Price or desire? Consumers or corporation driving forces?
www.intellectualtakeout.org |
Julio F. Campos
With excerpts from the Guardian "How formula milk firms target mothers who can least afford it"
Some argued that the low prices are the more important driving force behind what people consumes, or better, how much they consume, and since corporations only produce to attend the consumer demand, the former would have a more impact of resources depletion than corporations.
The basis of that logic is that consumers consume because corporations offer low prices products.
I argue that the issue is a bit more complex and deep than that.
First of all, both consumers and corporations are guilt for the environmental degradation. To define who’s more important is irrelevant.
Prices under the consumer perspective.
The first step is to dismember the consume into its two ramifications:- The consume of needed goods, those that one buy because it needs it do live.
- The consume of superfluous goods, i.e., the consumerism, where people buy, independent of price and usually from the functionality as well.
In the first situation, for the majority of the population, poor population, the product price will be the driving force. However the issue here is not if he’s going to buy it because it’s cheap, but how much he will buy. Under budget constraints, one will buy just what he needs to fulfill its needs.
In the second situation, there is a shift in consumer behavior. The product price won’t define if he will buy the product. The price will only define how much he will buy. Even if they don’t need it.
This is the root of consumerism when people buy what they don’t need due to a psychological drive, not economic ones.
Is the consumerism that is driving the resources to collapse.
So we have two distinct consumers problems that must be analyzed separated. What is consumed by real need want what is not.
But no one just wakes up and decides that he needs to buy something that he doesn’t need, there's something else here.
Corporation driving forces
Psychology marketing is the main tool that corporations have to instills into the consumer the idea that people need to buy.“The corporation produces because the consumers want to buy”
At the beginning of this text, I exposed the argument that lower prices are the driving force. One argument to support this concept is the increase in consume by the poorest, which now, in Brazil, are able to consume much more than years before, due to an increase of credit availability (leading to unplayable debts in the future) and lower prices.
That’s a reality and can’t be denied, however, the problem of the consumer behavior towards non-priority goods, electronics, clothing, etc… remains.
There is no perception that enough is enough to the consumer.
And it doesn't seem to be an issue for the corporations.
Some argue the lower prices are to blame, not the corporation’s (but who set the prices?).
“People will always choose the lowest price”
Lower prices always drives the consume?
Recently a interesting case appeared that exemplifies the flaw on believing that the low price will drive the consume.“Formula milk companies are continuing to use aggressive, clandestine and often illegal methods to target mothers in the poorest parts of the world to encourage them to choose powdered milk over breastfeeding, a new investigation shows.” (C) The Guardian.
Recently Nestlé, Abbott and Mead Johnson were caught on a marketing scheme focused on poor families around the world with the single objective to make mother stop breastfeeding their babies, and buy their milk formula. They are no giving the formula always for free.
“In return for that, if a patient decided to use formula milk, I’d recommend their product and tell them ‘Nestlé is good’ or ‘you should use Nestogen’ and so on. They are very persuasive, they make it sound like their products are very good for the mothers and the babies.”(C) The Guardian.
Despite the fact that breastfeeding is not only the best feeding for babies, it’s also free.

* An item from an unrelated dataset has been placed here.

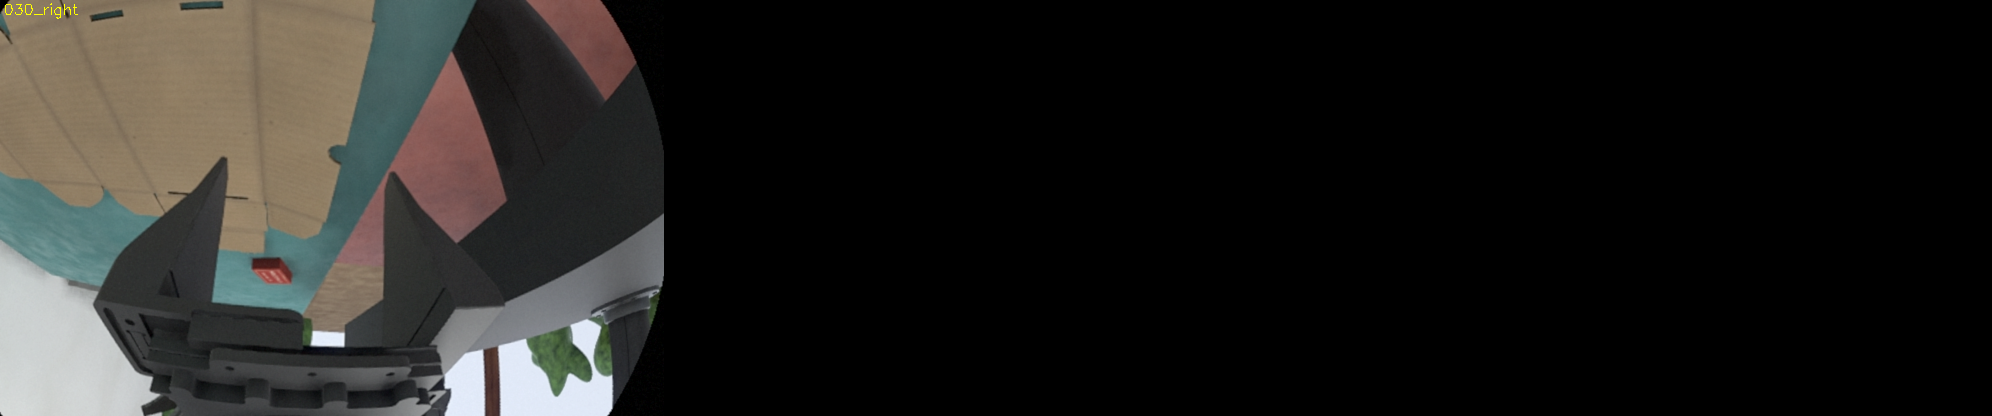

So Nestlé is actively trying to induce the women to stop providing a healthy, free, top quality nourishment for their babies and replace it with their expensive industrialized product.
“ They have an active campaign to get mothers to use formula, even when breastfeeding is still an option: Ghi Jayona” (C) The Guardian.
So, is consumer the only one to blame if they buy whats it’s being sold? No, it is not.
What about the corporation’s psychological marketing saying that but their products will be good for them.
The consumer won’t buy what is not offered to him.
But who is offering those products? The government?